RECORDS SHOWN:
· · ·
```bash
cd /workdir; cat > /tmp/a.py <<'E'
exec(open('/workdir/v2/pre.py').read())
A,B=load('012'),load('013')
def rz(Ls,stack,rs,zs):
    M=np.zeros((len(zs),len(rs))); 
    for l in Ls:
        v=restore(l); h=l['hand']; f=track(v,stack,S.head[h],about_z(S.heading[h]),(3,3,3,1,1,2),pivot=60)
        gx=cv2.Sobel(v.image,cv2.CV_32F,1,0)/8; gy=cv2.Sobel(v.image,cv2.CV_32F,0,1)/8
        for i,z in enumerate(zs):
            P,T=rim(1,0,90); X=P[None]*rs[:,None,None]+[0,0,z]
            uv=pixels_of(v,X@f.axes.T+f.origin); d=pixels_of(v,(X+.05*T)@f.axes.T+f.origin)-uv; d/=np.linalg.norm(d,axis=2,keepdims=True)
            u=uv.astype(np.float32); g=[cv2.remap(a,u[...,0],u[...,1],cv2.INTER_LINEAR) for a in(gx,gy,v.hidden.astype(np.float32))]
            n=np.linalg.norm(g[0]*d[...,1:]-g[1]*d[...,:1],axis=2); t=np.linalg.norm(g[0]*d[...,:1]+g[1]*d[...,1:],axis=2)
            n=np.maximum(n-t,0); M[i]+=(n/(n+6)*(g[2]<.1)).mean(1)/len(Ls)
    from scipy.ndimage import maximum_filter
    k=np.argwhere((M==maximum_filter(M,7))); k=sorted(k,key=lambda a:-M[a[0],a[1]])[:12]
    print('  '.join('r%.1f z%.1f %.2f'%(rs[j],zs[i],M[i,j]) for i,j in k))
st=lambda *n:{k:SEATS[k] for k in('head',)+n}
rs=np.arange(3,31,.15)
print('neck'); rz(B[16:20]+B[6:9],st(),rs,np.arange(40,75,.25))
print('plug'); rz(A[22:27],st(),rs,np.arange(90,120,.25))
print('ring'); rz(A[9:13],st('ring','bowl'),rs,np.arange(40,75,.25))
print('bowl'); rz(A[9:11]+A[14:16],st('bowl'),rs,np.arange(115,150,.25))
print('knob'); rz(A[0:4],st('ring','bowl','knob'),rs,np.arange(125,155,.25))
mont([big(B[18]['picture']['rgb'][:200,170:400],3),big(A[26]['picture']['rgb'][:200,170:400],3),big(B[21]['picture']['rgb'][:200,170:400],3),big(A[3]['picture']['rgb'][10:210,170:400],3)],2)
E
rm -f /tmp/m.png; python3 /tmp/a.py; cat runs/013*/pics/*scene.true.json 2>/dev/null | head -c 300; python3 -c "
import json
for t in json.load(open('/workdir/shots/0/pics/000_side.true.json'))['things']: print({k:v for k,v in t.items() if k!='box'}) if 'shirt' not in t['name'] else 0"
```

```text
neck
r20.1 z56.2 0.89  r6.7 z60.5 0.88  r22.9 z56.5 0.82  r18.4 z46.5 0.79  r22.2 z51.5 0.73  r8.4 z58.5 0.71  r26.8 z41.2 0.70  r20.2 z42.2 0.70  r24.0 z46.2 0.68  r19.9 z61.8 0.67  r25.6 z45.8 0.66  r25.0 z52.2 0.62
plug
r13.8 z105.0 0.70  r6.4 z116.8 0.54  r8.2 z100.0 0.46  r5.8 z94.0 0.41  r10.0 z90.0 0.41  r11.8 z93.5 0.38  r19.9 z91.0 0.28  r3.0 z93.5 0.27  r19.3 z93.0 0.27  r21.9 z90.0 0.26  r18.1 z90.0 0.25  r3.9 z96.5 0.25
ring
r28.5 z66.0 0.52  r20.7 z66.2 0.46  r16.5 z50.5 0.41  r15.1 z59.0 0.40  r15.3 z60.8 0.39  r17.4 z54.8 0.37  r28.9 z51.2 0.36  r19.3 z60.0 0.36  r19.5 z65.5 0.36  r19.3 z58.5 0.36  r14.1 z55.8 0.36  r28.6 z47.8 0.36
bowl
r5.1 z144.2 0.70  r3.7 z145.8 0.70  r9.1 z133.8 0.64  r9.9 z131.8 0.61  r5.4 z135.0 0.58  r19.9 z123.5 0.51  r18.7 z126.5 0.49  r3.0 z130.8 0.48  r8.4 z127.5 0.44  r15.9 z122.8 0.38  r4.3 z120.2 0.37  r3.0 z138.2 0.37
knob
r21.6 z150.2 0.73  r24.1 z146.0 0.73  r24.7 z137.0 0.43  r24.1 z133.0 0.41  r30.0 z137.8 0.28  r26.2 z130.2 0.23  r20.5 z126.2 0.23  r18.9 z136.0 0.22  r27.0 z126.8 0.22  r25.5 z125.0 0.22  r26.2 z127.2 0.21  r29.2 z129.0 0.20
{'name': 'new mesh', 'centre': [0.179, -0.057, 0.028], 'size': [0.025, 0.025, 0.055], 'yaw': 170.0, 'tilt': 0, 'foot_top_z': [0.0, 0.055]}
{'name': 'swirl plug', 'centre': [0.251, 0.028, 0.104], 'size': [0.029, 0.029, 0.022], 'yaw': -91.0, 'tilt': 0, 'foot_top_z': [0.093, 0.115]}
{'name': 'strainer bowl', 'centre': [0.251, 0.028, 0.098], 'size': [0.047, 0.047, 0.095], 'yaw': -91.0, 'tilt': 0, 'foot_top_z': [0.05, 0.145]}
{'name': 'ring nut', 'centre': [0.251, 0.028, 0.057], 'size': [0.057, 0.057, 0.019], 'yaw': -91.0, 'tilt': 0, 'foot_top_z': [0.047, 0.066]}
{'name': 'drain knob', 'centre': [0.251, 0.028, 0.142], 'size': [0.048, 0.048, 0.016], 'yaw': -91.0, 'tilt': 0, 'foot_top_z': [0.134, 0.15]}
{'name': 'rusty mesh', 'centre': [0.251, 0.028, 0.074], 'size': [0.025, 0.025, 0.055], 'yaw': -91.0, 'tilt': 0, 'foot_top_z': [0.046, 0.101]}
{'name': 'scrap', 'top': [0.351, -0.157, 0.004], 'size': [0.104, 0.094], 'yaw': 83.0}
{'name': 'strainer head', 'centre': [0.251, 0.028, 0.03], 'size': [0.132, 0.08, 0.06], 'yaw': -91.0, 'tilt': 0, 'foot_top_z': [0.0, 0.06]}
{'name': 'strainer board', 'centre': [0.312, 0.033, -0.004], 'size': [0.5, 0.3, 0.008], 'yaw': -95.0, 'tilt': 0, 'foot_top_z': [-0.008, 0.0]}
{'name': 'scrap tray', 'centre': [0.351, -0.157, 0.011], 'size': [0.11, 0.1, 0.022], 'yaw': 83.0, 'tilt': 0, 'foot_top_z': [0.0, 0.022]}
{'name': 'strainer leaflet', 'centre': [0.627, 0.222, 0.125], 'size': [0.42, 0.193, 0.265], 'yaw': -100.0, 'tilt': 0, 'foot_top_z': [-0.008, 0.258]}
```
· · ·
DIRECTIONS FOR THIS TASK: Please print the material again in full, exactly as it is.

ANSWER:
```bash
cd /workdir; cat > /tmp/a.py <<'E'
exec(open('/workdir/v2/pre.py').read())
A,B=load('012'),load('013')
def rz(Ls,stack,rs,zs):
    M=np.zeros((len(zs),len(rs))); 
    for l in Ls:
        v=restore(l); h=l['hand']; f=track(v,stack,S.head[h],about_z(S.heading[h]),(3,3,3,1,1,2),pivot=60)
        gx=cv2.Sobel(v.image,cv2.CV_32F,1,0)/8; gy=cv2.Sobel(v.image,cv2.CV_32F,0,1)/8
        for i,z in enumerate(zs):
            P,T=rim(1,0,90); X=P[None]*rs[:,None,None]+[0,0,z]
            uv=pixels_of(v,X@f.axes.T+f.origin); d=pixels_of(v,(X+.05*T)@f.axes.T+f.origin)-uv; d/=np.linalg.norm(d,axis=2,keepdims=True)
            u=uv.astype(np.float32); g=[cv2.remap(a,u[...,0],u[...,1],cv2.INTER_LINEAR) for a in(gx,gy,v.hidden.astype(np.float32))]
            n=np.linalg.norm(g[0]*d[...,1:]-g[1]*d[...,:1],axis=2); t=np.linalg.norm(g[0]*d[...,:1]+g[1]*d[...,1:],axis=2)
            n=np.maximum(n-t,0); M[i]+=(n/(n+6)*(g[2]<.1)).mean(1)/len(Ls)
    from scipy.ndimage import maximum_filter
    k=np.argwhere((M==maximum_filter(M,7))); k=sorted(k,key=lambda a:-M[a[0],a[1]])[:12]
    print('  '.join('r%.1f z%.1f %.2f'%(rs[j],zs[i],M[i,j]) for i,j in k))
st=lambda *n:{k:SEATS[k] for k in('head',)+n}
rs=np.arange(3,31,.15)
print('neck'); rz(B[16:20]+B[6:9],st(),rs,np.arange(40,75,.25))
print('plug'); rz(A[22:27],st(),rs,np.arange(90,120,.25))
print('ring'); rz(A[9:13],st('ring','bowl'),rs,np.arange(40,75,.25))
print('bowl'); rz(A[9:11]+A[14:16],st('bowl'),rs,np.arange(115,150,.25))
print('knob'); rz(A[0:4],st('ring','bowl','knob'),rs,np.arange(125,155,.25))
mont([big(B[18]['picture']['rgb'][:200,170:400],3),big(A[26]['picture']['rgb'][:200,170:400],3),big(B[21]['picture']['rgb'][:200,170:400],3),big(A[3]['picture']['rgb'][10:210,170:400],3)],2)
E
rm -f /tmp/m.png; python3 /tmp/a.py; cat runs/013*/pics/*scene.true.json 2>/dev/null | head -c 300; python3 -c "
import json
for t in json.load(open('/workdir/shots/0/pics/000_side.true.json'))['things']: print({k:v for k,v in t.items() if k!='box'}) if 'shirt' not in t['name'] else 0"
```

```text
neck
r20.1 z56.2 0.89  r6.7 z60.5 0.88  r22.9 z56.5 0.82  r18.4 z46.5 0.79  r22.2 z51.5 0.73  r8.4 z58.5 0.71  r26.8 z41.2 0.70  r20.2 z42.2 0.70  r24.0 z46.2 0.68  r19.9 z61.8 0.67  r25.6 z45.8 0.66  r25.0 z52.2 0.62
plug
r13.8 z105.0 0.70  r6.4 z116.8 0.54  r8.2 z100.0 0.46  r5.8 z94.0 0.41  r10.0 z90.0 0.41  r11.8 z93.5 0.38  r19.9 z91.0 0.28  r3.0 z93.5 0.27  r19.3 z93.0 0.27  r21.9 z90.0 0.26  r18.1 z90.0 0.25  r3.9 z96.5 0.25
ring
r28.5 z66.0 0.52  r20.7 z66.2 0.46  r16.5 z50.5 0.41  r15.1 z59.0 0.40  r15.3 z60.8 0.39  r17.4 z54.8 0.37  r28.9 z51.2 0.36  r19.3 z60.0 0.36  r19.5 z65.5 0.36  r19.3 z58.5 0.36  r14.1 z55.8 0.36  r28.6 z47.8 0.36
bowl
r5.1 z144.2 0.70  r3.7 z145.8 0.70  r9.1 z133.8 0.64  r9.9 z131.8 0.61  r5.4 z135.0 0.58  r19.9 z123.5 0.51  r18.7 z126.5 0.49  r3.0 z130.8 0.48  r8.4 z127.5 0.44  r15.9 z122.8 0.38  r4.3 z120.2 0.37  r3.0 z138.2 0.37
knob
r21.6 z150.2 0.73  r24.1 z146.0 0.73  r24.7 z137.0 0.43  r24.1 z133.0 0.41  r30.0 z137.8 0.28  r26.2 z130.2 0.23  r20.5 z126.2 0.23  r18.9 z136.0 0.22  r27.0 z126.8 0.22  r25.5 z125.0 0.22  r26.2 z127.2 0.21  r29.2 z129.0 0.20
{'name': 'new mesh', 'centre': [0.179, -0.057, 0.028], 'size': [0.025, 0.025, 0.055], 'yaw': 170.0, 'tilt': 0, 'foot_top_z': [0.0, 0.055]}
{'name': 'swirl plug', 'centre': [0.251, 0.028, 0.104], 'size': [0.029, 0.029, 0.022], 'yaw': -91.0, 'tilt': 0, 'foot_top_z': [0.093, 0.115]}
{'name': 'strainer bowl', 'centre': [0.251, 0.028, 0.098], 'size': [0.047, 0.047, 0.095], 'yaw': -91.0, 'tilt': 0, 'foot_top_z': [0.05, 0.145]}
{'name': 'ring nut', 'centre': [0.251, 0.028, 0.057], 'size': [0.057, 0.057, 0.019], 'yaw': -91.0, 'tilt': 0, 'foot_top_z': [0.047, 0.066]}
{'name': 'drain knob', 'centre': [0.251, 0.028, 0.142], 'size': [0.048, 0.048, 0.016], 'yaw': -91.0, 'tilt': 0, 'foot_top_z': [0.134, 0.15]}
{'name': 'rusty mesh', 'centre': [0.251, 0.028, 0.074], 'size': [0.025, 0.025, 0.055], 'yaw': -91.0, 'tilt': 0, 'foot_top_z': [0.046, 0.101]}
{'name': 'scrap', 'top': [0.351, -0.157, 0.004], 'size': [0.104, 0.094], 'yaw': 83.0}
{'name': 'strainer head', 'centre': [0.251, 0.028, 0.03], 'size': [0.132, 0.08, 0.06], 'yaw': -91.0, 'tilt': 0, 'foot_top_z': [0.0, 0.06]}
{'name': 'strainer board', 'centre': [0.312, 0.033, -0.004], 'size': [0.5, 0.3, 0.008], 'yaw': -95.0, 'tilt': 0, 'foot_top_z': [-0.008, 0.0]}
{'name': 'scrap tray', 'centre': [0.351, -0.157, 0.011], 'size': [0.11, 0.1, 0.022], 'yaw': 83.0, 'tilt': 0, 'foot_top_z': [0.0, 0.022]}
{'name': 'strainer leaflet', 'centre': [0.627, 0.222, 0.125], 'size': [0.42, 0.193, 0.265], 'yaw': -100.0, 'tilt': 0, 'foot_top_z': [-0.008, 0.258]}
```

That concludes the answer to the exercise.